Film de M.J. Bassett (2025)

Voir le film

Proposer tant de neuf pour oublier le genre de film qu'on fait...

Il y a beaucoup de choses à dire !

Premièrement, ma note initiale était de 6/10 ; je sais, je suis généralement très très généreux concernant la notation des œuvres de Fantasy et, en plus de la valeur plus que subjective d'une critique provenant d'une personne n'étant critique dans le sens stricte de la profession, je fonctionne plutôt avec l'émotivité que la rationalité, toujours en terme d’œuvres issues du genre de la Fantasy.
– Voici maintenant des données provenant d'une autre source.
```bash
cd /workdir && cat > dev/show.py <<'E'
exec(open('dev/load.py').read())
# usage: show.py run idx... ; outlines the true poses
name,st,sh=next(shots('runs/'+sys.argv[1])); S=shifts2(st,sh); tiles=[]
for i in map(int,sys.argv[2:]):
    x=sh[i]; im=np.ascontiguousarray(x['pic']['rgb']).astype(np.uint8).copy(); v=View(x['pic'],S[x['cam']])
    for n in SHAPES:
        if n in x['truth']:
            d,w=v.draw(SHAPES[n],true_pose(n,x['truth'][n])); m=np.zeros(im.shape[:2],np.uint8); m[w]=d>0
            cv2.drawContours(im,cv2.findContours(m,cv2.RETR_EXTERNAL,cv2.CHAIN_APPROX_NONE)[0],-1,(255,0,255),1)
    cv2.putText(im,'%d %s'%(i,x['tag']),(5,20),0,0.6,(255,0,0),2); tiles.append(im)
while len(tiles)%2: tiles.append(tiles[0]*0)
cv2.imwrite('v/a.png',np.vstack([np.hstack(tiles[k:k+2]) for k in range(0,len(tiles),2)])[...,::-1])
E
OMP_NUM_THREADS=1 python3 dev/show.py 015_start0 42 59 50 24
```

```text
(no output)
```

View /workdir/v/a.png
Grosse digression : 6/10 disais-je, était ma note initiale mais pour avoir relu ma critique du film Kalidor : La Légende du talisman mettant déjà en avant la figure de Sonja la Rousse pour laquelle j'avais attribué la note de 6/10, j'ai rétropédalé en me disant que c'était un peu du foutage de gueule...

Et deuxièmement, critique :


Red Sonja, sorti pour cette année 2025 et réalisé par M.J. Bassett qui s'était déjà attelé à l'adaptation d'un personnage issu de l'univers littéraire de Robert E. Howard (papa de Conan), à savoir Solomon Kane et, de ce fait, avait réalisé en 2009 Solomon Kane que j'avais vraiment apprécié malgré un ressenti critique plus que moyen (comme quoi, je suis vraiment trop généreux...).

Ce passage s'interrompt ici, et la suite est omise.